La interpretación que San Ireneo (+ 202) dio del tetramorfos y que la Iglesia hizo suya después de él, se sitúa en la prolongación de esta línea. En la misteriosa aparición surgida del cielo entreabierto, en medio de los cuatro Vivientes, Ireneo, refiriéndose a los símbolos tradicionales del universo en la Antigüedad, reconoció la manifestación universal de Dios a los hombres atentos, siendo ésta la figura del anuncio de Cristo al mundo por los cuatro evangelios. «No es admisible, dice, que haya más de cuatro evangelios, ni tampoco menos. Son cuatro las regiones del mundo en que vivimos y cuatro los vientos de los puntos cardinales… Por lo cual es evidente que el Hacedor de todas las cosas, el Verbo, que está sentado sobre los querubines (los Vivientes de la visión) y sostiene el universo, cuando se nos manifestó a los hombres, nos dio su Evangelio bajo cuatro formas, pero sostenido por un solo espíritu… Los querubines tienen, en efecto, cuatro figuras (león, toro, águila, hombre) y sus semblantes son imágenes de la actividad del Hijo dé Dios». Ireneo expone luego el parentesco de los evangelistas con los Vivientes; claro está que es puramente arbitraria y sólo tiene verdadero interés en iconografía; tras una ligera modificación este parentesco se perpetuó a través de los tiempos hasta nuestros días. El águila se le atribuyó a Juan, el toro a Lucas, el león a Marcos y el ángel-hombre a Mateo.

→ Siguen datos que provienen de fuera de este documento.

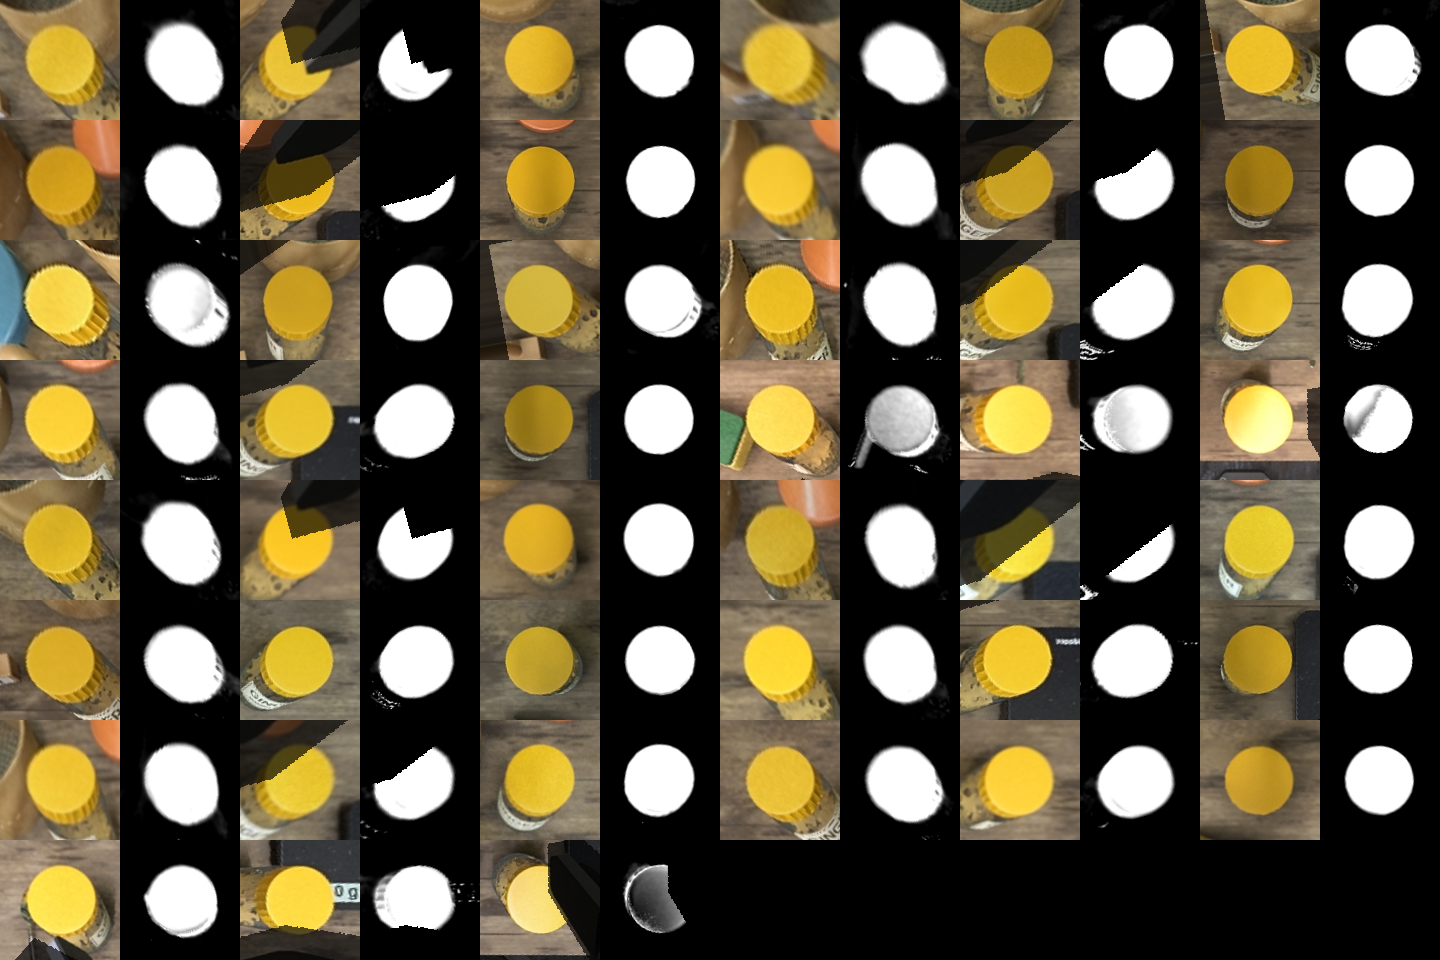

Un hermoso texto de Hipólito de Roma, martirizado en 235, hace la síntesis de lo anterior con la simbólica de los ríos del paraíso. «Edén es el nombre del nuevo jardín de delicias… Corre en ese jardín un río de agua inagotable. Cuatro ríos salen de él y riegan toda la tierra. Esto mismo ocurre con la Iglesia. Cristo, que es el río, es anunciado en el mundo por los cuatro evangelios» (Comentario sobre Daniel, I, 17).
La imagen del mundo heredada de la Antigüedad se ha convertido en imagen cristiana del cosmos evangelizado. Este mundo emana de Cristo, «artífice del universo» y centro de la nueva creación, que se sienta en un trono rodeado de los cuatro Vivientes orientados hacia los cuatro puntos cardinales, simbolizando la difusión del mensaje de los cuatro evangelistas a los cuatro extremos del mundo.